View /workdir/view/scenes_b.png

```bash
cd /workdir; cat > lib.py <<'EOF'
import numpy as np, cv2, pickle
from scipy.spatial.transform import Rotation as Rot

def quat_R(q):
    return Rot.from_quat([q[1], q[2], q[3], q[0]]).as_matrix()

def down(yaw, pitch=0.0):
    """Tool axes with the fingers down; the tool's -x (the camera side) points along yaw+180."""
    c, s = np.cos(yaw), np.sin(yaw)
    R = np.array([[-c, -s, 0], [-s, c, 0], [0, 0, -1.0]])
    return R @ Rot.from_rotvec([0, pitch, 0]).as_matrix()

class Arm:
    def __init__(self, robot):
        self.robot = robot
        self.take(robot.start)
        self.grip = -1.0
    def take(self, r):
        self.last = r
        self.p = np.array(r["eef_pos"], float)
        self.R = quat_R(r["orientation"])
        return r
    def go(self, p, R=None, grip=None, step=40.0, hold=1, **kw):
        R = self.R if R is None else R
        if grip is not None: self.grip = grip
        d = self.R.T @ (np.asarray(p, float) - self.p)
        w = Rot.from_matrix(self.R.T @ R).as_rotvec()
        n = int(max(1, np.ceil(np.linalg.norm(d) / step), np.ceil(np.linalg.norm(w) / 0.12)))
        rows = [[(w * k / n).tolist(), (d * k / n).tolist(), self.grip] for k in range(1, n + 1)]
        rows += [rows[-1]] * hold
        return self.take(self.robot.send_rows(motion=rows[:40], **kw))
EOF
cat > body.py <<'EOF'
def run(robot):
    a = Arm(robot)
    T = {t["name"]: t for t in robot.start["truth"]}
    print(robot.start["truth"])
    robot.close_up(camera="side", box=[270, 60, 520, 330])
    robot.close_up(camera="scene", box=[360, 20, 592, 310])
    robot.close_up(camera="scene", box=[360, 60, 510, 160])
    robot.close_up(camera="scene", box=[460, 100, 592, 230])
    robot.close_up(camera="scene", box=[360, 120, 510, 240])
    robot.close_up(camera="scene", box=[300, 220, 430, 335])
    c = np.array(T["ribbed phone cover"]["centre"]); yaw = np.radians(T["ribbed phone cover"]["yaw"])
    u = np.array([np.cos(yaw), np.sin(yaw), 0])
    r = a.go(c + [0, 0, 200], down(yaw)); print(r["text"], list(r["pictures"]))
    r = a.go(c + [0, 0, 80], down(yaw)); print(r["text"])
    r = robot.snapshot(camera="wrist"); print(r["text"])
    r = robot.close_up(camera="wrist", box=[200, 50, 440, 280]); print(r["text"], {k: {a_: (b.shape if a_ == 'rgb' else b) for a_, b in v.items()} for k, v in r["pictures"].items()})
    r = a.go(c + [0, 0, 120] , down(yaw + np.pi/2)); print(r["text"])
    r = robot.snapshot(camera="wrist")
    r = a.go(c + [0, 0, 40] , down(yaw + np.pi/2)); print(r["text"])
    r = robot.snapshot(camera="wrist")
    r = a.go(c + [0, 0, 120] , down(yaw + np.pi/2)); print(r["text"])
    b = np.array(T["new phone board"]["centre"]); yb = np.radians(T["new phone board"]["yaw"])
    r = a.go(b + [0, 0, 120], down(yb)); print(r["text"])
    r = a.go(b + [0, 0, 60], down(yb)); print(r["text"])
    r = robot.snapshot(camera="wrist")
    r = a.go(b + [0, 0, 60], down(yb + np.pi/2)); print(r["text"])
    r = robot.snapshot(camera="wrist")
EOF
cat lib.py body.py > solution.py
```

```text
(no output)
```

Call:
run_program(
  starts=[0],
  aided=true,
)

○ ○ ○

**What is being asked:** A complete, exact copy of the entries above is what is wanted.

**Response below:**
View /workdir/view/scenes_b.png

```bash
cd /workdir; cat > lib.py <<'EOF'
import numpy as np, cv2, pickle
from scipy.spatial.transform import Rotation as Rot

def quat_R(q):
    return Rot.from_quat([q[1], q[2], q[3], q[0]]).as_matrix()

def down(yaw, pitch=0.0):
    """Tool axes with the fingers down; the tool's -x (the camera side) points along yaw+180."""
    c, s = np.cos(yaw), np.sin(yaw)
    R = np.array([[-c, -s, 0], [-s, c, 0], [0, 0, -1.0]])
    return R @ Rot.from_rotvec([0, pitch, 0]).as_matrix()

class Arm:
    def __init__(self, robot):
        self.robot = robot
        self.take(robot.start)
        self.grip = -1.0
    def take(self, r):
        self.last = r
        self.p = np.array(r["eef_pos"], float)
        self.R = quat_R(r["orientation"])
        return r
    def go(self, p, R=None, grip=None, step=40.0, hold=1, **kw):
        R = self.R if R is None else R
        if grip is not None: self.grip = grip
        d = self.R.T @ (np.asarray(p, float) - self.p)
        w = Rot.from_matrix(self.R.T @ R).as_rotvec()
        n = int(max(1, np.ceil(np.linalg.norm(d) / step), np.ceil(np.linalg.norm(w) / 0.12)))
        rows = [[(w * k / n).tolist(), (d * k / n).tolist(), self.grip] for k in range(1, n + 1)]
        rows += [rows[-1]] * hold
        return self.take(self.robot.send_rows(motion=rows[:40], **kw))
EOF
cat > body.py <<'EOF'
def run(robot):
    a = Arm(robot)
    T = {t["name"]: t for t in robot.start["truth"]}
    print(robot.start["truth"])
    robot.close_up(camera="side", box=[270, 60, 520, 330])
    robot.close_up(camera="scene", box=[360, 20, 592, 310])
    robot.close_up(camera="scene", box=[360, 60, 510, 160])
    robot.close_up(camera="scene", box=[460, 100, 592, 230])
    robot.close_up(camera="scene", box=[360, 120, 510, 240])
    robot.close_up(camera="scene", box=[300, 220, 430, 335])
    c = np.array(T["ribbed phone cover"]["centre"]); yaw = np.radians(T["ribbed phone cover"]["yaw"])
    u = np.array([np.cos(yaw), np.sin(yaw), 0])
    r = a.go(c + [0, 0, 200], down(yaw)); print(r["text"], list(r["pictures"]))
    r = a.go(c + [0, 0, 80], down(yaw)); print(r["text"])
    r = robot.snapshot(camera="wrist"); print(r["text"])
    r = robot.close_up(camera="wrist", box=[200, 50, 440, 280]); print(r["text"], {k: {a_: (b.shape if a_ == 'rgb' else b) for a_, b in v.items()} for k, v in r["pictures"].items()})
    r = a.go(c + [0, 0, 120] , down(yaw + np.pi/2)); print(r["text"])
    r = robot.snapshot(camera="wrist")
    r = a.go(c + [0, 0, 40] , down(yaw + np.pi/2)); print(r["text"])
    r = robot.snapshot(camera="wrist")
    r = a.go(c + [0, 0, 120] , down(yaw + np.pi/2)); print(r["text"])
    b = np.array(T["new phone board"]["centre"]); yb = np.radians(T["new phone board"]["yaw"])
    r = a.go(b + [0, 0, 120], down(yb)); print(r["text"])
    r = a.go(b + [0, 0, 60], down(yb)); print(r["text"])
    r = robot.snapshot(camera="wrist")
    r = a.go(b + [0, 0, 60], down(yb + np.pi/2)); print(r["text"])
    r = robot.snapshot(camera="wrist")
EOF
cat lib.py body.py > solution.py
```

```text
(no output)
```

Call:
run_program(
  starts=[0],
  aided=true,
)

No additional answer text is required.